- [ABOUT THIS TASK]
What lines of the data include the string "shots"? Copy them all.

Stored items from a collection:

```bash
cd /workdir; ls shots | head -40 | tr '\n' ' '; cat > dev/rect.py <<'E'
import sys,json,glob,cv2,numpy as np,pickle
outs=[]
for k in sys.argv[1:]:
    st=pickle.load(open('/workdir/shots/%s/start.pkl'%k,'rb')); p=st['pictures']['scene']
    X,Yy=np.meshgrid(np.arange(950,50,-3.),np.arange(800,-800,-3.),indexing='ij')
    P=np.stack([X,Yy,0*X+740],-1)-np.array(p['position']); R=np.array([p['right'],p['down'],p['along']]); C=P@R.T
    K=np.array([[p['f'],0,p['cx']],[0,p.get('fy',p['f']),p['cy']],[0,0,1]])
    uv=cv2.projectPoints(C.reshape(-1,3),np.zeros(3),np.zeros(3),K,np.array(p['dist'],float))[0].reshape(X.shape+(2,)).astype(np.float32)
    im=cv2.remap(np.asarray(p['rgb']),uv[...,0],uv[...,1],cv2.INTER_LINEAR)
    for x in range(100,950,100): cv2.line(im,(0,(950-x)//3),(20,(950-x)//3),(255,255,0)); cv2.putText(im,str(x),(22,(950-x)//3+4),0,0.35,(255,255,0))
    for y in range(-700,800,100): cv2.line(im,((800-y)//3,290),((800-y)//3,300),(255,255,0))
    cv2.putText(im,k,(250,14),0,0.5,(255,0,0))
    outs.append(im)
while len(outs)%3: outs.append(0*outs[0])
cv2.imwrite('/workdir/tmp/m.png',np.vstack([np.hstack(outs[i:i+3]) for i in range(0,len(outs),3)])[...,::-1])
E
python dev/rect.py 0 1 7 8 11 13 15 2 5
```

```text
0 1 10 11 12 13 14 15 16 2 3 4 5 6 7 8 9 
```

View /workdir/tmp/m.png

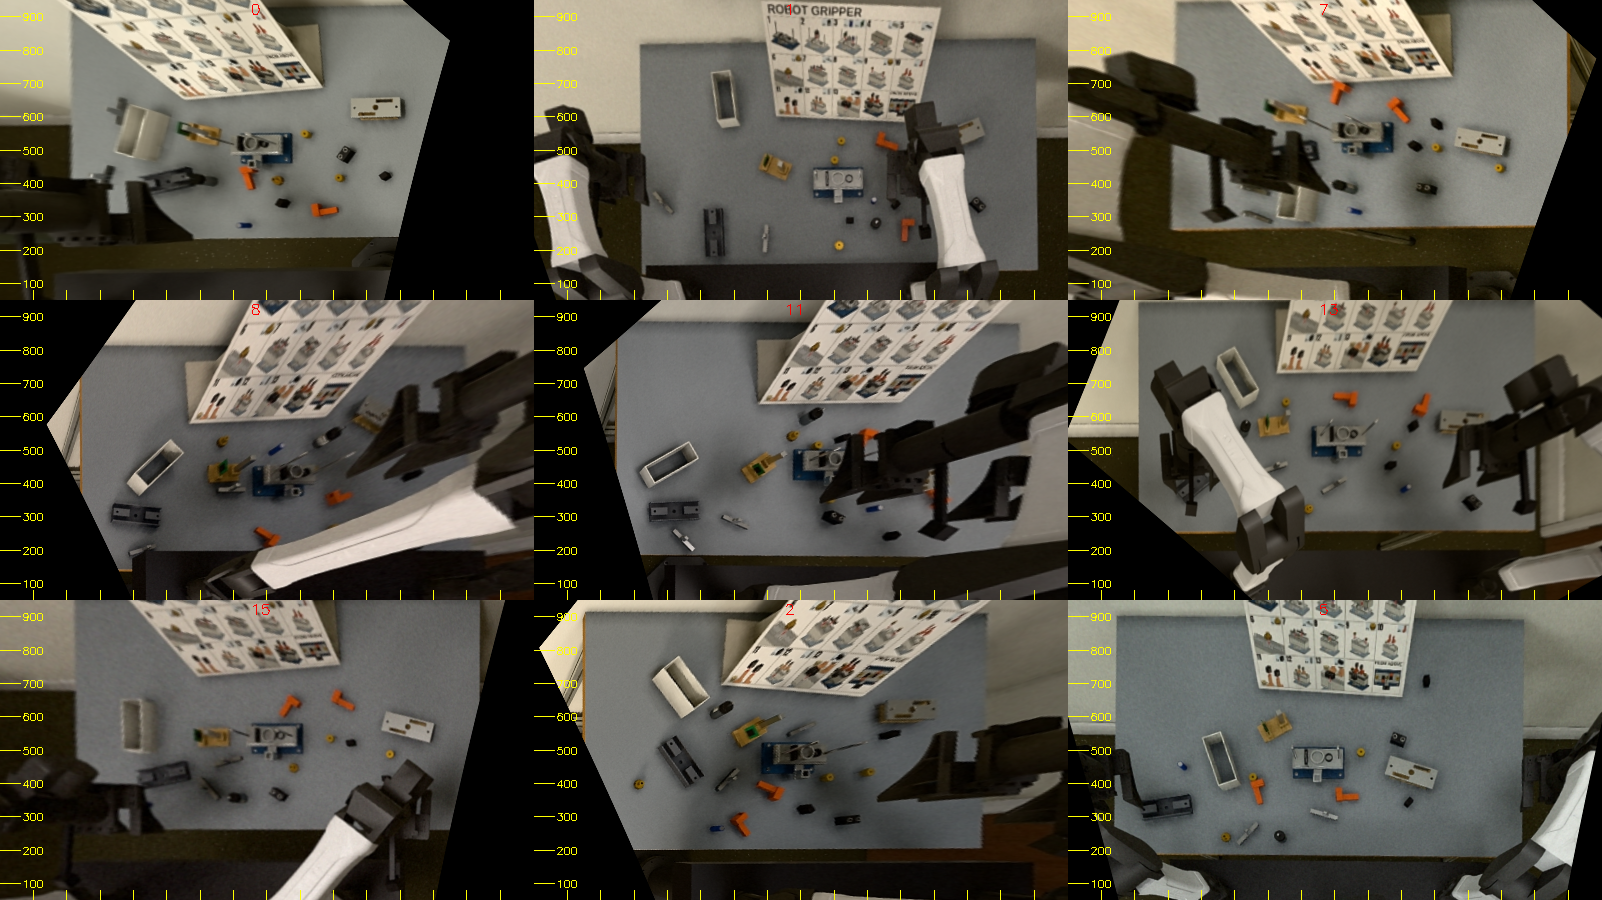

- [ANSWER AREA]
cd /workdir; ls shots | head -40 | tr '\n' ' '; cat > dev/rect.py <<'E'
    st=pickle.load(open('/workdir/shots/%s/start.pkl'%k,'rb')); p=st['pictures']['scene']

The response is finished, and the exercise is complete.